RAA #1: Dogear Social Bookmarking

Millen, D. R., Feinberg, J., & Kerr, B. (2006). Dogear:  Social Bookmarking in the Enterprise. Paper presented at the CHI, Montreal, Quebec, Canada.

Purpose:  The purpose of this research was to establish user value of social bookmarking within business verses personal use.  To accomplish this, the researchers developed a social bookmarking tool for a field test deployment with the plan to analyze adoption behavior and user experience.  The tool was designed and customized in order to meet the needs of the targeted user audience, which were self identified as IT professionals/experts.  Design attributes included:  1) both personal and business links could be saved, sorted, viewed and 2) links could be made private, shared for particular groups or department use only.

Methods:  The method used for the study was a field test deployment of their bookmarking tool (Dogear), within a VERY large IT firm employing over 300,000 associates.  Word of mouth was used to promote use of the tool within the firm.  Both quantitative and qualitative data was collected for analysis.  The quantitative data was harvested from the activity logs of the users (clicks, creates, etc.) while qualitative data was harvested from intracompany blogs and direct emails to the researchers.

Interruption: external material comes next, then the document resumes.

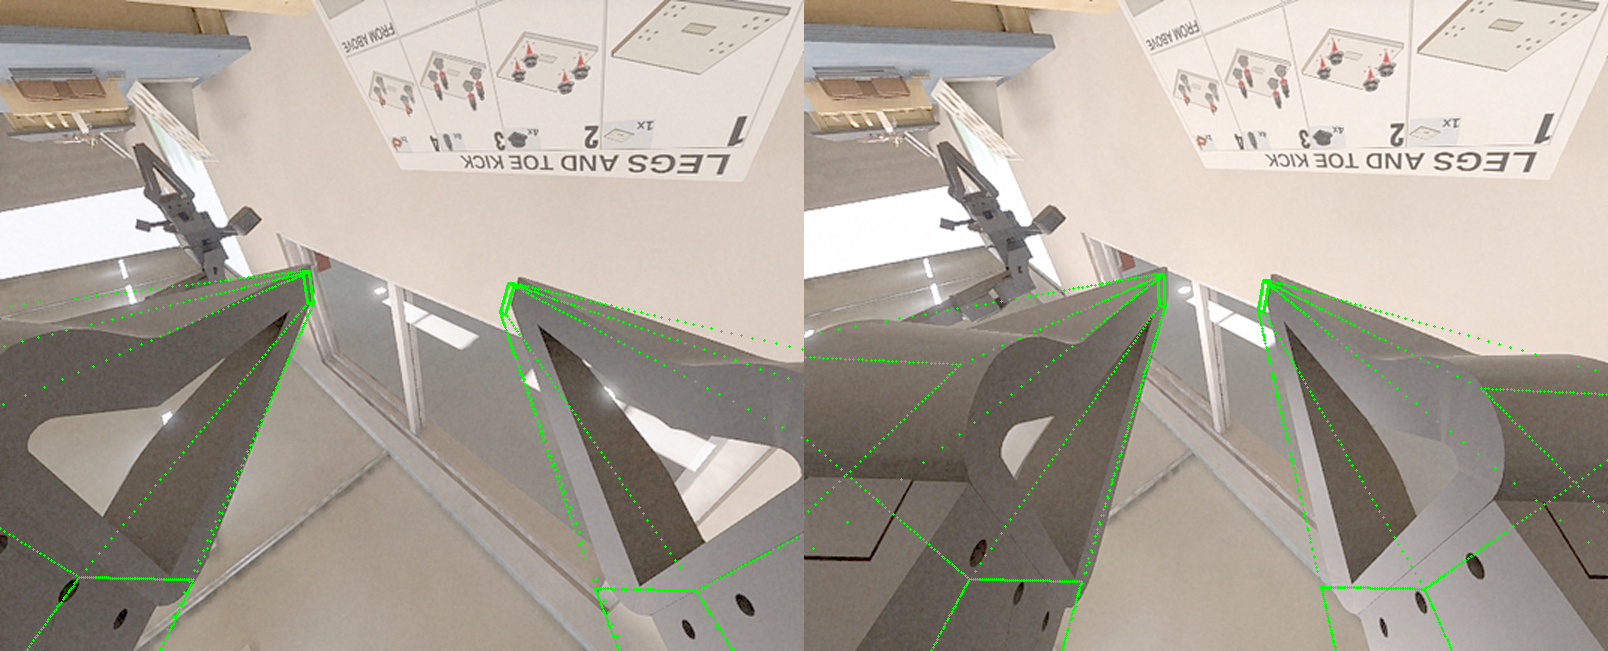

Main findings: The main findings of this study suggest that social bookmarking is a tool that can be adapted and may be considered beneficial in the business environment.  Most contributors commented that use of the tool did assist them in information finding.  The large number of user shared links (vs. private) seems to indicate user willingness to share information with co-workers, which may lead to community building by helping employees with common needs/interests find each other (expert location assistance). In addition the volume of posted links would tend to indicate a business need for information location and retrieval.

Analysis:  I found this study interesting and important in that it choose to deploy an actual beta Ent 2.0 tool into the real world of work.  Often I read research that appears meaningful to industry, only to read further into the article and discover the population used for analysis was college age research subjects rather than a representative population for the average firm.

That said, while the authors did deploy the tool into an enterprise setting, they chose an IT industry setting – which I feel is especially problematic when trying to gauge an IT based tool’s acceptance and “value”.  Perhaps it was just an unfortunate oversight, however I feel there is a case to suggest substantial population bias with this firm’s participation.  In this scenario, I am suggesting the bias is in favor of any IT based tool that would be presented.  This situation was made worse as many participants self reported as  “experts”, indicating even a higer level of IT user than “average”.  Had this tool been trialed in a consumer products, automotive, or any other non- IT based firm, I feel the evidence (which was very well presented) would have been much more compelling.